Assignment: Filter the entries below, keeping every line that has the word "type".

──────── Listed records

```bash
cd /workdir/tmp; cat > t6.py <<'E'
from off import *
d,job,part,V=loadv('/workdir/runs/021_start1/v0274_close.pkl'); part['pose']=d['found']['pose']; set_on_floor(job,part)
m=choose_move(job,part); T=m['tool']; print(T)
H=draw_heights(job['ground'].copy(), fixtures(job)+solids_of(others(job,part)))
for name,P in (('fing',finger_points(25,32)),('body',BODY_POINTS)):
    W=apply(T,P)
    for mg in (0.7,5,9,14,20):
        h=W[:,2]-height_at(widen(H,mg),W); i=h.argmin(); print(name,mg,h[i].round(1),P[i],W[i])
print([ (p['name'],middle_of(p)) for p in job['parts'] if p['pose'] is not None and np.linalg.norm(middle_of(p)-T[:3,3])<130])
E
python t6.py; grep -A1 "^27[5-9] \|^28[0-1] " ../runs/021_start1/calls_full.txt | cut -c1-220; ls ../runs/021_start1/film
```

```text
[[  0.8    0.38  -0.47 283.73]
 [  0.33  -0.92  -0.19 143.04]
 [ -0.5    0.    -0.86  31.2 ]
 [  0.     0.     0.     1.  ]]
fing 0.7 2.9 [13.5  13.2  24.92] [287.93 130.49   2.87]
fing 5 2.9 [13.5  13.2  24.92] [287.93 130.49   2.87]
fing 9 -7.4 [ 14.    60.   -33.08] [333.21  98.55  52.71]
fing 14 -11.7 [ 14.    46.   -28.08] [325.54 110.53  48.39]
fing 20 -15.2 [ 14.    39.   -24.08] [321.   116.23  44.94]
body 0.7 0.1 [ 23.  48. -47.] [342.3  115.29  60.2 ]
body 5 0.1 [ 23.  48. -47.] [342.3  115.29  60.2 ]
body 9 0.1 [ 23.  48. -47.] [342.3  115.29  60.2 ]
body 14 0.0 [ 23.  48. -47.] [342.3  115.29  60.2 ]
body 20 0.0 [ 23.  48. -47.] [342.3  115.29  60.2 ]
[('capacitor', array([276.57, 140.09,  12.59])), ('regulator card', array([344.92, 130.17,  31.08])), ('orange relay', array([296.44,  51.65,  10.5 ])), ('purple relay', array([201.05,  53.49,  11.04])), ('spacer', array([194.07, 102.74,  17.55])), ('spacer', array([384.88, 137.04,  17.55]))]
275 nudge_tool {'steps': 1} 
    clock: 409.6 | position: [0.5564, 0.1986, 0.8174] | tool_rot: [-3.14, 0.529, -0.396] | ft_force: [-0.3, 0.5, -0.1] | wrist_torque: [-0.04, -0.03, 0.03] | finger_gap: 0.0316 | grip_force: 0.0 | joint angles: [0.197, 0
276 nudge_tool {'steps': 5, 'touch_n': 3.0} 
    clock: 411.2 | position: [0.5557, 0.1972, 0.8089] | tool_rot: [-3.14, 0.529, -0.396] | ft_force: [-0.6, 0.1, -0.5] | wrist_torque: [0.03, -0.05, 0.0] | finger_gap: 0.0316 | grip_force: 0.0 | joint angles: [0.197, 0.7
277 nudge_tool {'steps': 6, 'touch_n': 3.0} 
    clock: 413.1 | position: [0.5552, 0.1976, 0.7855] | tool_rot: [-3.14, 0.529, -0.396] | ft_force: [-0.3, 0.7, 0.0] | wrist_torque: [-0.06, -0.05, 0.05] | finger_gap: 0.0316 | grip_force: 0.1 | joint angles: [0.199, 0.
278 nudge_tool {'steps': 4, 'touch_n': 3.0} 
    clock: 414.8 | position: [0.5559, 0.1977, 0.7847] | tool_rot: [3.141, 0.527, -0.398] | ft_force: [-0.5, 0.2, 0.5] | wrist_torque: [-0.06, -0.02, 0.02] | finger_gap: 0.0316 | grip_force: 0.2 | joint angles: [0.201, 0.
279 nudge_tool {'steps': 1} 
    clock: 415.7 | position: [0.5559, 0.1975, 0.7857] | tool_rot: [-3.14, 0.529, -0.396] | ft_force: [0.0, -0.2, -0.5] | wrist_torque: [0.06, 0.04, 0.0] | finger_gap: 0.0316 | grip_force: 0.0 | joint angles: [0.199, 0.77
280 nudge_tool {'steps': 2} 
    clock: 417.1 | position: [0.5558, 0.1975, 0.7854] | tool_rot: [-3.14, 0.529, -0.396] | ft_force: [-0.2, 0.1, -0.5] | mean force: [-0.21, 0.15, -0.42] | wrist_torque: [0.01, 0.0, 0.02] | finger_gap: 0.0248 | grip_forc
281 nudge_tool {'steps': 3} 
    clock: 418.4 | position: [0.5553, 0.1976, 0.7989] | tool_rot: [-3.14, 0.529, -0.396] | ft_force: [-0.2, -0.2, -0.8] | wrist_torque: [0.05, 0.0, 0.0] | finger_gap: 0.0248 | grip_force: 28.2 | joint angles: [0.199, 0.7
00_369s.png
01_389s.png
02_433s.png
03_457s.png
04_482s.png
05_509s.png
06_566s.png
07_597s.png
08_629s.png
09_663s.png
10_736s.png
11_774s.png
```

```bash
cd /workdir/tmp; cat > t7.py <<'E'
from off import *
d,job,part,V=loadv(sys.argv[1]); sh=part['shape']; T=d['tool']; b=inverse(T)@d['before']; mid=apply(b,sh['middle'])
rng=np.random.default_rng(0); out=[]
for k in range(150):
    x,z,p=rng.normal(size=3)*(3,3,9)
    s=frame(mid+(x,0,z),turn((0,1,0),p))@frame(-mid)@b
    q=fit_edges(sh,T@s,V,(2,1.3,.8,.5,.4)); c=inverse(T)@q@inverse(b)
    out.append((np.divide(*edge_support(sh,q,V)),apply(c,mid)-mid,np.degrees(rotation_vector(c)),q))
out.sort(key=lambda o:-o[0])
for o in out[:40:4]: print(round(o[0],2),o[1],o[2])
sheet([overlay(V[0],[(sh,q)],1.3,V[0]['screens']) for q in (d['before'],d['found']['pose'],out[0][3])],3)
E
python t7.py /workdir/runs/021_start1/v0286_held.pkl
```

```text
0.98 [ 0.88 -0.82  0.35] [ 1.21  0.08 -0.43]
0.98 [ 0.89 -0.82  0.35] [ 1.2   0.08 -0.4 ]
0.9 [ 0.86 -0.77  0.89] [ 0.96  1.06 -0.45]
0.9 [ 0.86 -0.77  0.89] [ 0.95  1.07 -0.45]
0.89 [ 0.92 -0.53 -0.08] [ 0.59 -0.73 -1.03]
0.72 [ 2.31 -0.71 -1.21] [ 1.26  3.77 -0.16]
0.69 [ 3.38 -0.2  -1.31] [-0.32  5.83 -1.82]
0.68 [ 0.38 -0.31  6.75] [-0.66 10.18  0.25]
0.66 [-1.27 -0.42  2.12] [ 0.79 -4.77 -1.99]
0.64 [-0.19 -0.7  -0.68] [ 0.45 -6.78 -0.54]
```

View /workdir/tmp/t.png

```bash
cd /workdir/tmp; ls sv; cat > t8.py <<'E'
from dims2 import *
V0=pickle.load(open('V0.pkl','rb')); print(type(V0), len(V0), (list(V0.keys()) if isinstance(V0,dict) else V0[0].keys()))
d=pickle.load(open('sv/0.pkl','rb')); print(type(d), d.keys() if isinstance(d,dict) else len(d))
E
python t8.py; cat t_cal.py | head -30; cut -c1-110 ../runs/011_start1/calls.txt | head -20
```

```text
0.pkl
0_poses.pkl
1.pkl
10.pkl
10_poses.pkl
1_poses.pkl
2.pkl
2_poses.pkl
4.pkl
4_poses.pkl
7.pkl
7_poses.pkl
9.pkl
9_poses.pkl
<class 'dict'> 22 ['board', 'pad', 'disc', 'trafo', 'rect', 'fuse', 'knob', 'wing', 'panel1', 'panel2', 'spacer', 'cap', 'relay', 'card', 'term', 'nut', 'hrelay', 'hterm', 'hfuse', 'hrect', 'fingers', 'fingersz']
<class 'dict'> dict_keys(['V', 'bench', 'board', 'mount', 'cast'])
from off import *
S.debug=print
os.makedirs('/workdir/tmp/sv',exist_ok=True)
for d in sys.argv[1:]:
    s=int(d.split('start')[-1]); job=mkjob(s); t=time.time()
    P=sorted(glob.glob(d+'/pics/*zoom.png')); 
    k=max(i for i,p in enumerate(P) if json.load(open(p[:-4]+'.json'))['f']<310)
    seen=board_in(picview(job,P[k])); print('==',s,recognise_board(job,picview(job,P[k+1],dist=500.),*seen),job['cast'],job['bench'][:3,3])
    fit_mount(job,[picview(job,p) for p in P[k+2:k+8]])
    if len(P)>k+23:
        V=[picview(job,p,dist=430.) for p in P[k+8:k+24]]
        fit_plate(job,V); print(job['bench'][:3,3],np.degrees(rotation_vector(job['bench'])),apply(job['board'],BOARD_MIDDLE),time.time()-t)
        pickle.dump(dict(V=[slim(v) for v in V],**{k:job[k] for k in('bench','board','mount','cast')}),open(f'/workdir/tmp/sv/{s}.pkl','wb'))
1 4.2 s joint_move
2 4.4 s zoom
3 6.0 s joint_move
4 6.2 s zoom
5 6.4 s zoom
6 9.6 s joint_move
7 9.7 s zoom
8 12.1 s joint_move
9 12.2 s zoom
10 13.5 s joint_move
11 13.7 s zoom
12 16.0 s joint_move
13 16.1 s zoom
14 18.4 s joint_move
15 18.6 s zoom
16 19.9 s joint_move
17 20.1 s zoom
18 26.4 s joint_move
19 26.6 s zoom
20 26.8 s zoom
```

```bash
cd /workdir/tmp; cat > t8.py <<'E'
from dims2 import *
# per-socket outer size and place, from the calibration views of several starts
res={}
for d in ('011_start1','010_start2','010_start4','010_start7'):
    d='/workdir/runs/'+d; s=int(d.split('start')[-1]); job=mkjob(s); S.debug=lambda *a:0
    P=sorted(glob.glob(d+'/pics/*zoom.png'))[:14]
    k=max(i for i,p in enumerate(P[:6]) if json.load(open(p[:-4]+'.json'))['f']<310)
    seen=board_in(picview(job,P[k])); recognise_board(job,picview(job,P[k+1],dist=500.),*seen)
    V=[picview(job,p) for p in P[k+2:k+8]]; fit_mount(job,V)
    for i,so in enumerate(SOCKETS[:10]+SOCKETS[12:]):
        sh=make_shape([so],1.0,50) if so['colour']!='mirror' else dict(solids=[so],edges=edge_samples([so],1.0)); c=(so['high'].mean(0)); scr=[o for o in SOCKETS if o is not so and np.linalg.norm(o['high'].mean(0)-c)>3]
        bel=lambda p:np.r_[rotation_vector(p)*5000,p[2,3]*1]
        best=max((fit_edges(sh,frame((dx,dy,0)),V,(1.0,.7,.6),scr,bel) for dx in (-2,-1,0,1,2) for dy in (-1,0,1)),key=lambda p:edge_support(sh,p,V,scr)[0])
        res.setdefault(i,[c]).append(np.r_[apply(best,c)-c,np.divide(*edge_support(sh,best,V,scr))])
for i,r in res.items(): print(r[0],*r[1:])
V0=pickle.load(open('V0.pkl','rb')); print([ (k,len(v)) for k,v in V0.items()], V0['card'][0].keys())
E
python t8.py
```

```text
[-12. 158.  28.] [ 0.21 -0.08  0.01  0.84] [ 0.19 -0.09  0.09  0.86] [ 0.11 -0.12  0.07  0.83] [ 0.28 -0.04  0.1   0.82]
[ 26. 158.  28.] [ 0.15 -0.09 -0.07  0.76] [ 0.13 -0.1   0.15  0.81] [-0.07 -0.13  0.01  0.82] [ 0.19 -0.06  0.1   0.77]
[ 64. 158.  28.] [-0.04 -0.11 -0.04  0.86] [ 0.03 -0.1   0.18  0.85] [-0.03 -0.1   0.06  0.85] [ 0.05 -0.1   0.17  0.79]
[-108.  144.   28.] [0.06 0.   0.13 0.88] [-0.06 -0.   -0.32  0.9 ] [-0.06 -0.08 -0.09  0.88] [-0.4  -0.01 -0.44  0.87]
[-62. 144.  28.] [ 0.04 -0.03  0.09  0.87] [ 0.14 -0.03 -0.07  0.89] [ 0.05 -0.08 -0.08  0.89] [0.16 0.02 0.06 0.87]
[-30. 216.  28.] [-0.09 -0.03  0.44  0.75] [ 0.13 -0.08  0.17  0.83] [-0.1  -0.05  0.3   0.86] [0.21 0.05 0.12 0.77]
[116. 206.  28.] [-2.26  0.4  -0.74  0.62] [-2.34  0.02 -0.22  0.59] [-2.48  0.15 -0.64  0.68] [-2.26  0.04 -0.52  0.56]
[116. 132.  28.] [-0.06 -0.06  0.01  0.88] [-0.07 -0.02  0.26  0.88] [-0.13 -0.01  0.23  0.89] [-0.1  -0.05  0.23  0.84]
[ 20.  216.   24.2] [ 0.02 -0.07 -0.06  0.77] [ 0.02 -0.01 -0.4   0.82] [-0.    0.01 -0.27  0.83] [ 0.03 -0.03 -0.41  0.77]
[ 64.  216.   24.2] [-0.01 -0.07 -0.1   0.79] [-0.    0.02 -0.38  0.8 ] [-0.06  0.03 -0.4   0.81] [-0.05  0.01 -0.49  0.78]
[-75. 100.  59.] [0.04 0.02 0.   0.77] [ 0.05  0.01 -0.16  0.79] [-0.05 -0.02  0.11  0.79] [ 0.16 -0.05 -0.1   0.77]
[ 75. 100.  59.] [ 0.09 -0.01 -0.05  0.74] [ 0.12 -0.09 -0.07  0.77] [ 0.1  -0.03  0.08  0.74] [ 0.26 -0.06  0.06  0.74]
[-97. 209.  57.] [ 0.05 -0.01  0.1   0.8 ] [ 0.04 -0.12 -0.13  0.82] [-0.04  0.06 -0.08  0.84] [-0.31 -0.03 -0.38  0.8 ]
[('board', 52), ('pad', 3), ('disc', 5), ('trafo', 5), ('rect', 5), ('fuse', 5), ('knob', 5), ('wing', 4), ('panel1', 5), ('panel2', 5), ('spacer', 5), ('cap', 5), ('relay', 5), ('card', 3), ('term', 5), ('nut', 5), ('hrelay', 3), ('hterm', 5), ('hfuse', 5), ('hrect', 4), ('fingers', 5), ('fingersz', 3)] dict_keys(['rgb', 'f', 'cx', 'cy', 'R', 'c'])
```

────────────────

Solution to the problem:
V0=pickle.load(open('V0.pkl','rb')); print(type(V0), len(V0), (list(V0.keys()) if isinstance(V0,dict) else V0[0].keys()))
d=pickle.load(open('sv/0.pkl','rb')); print(type(d), d.keys() if isinstance(d,dict) else len(d))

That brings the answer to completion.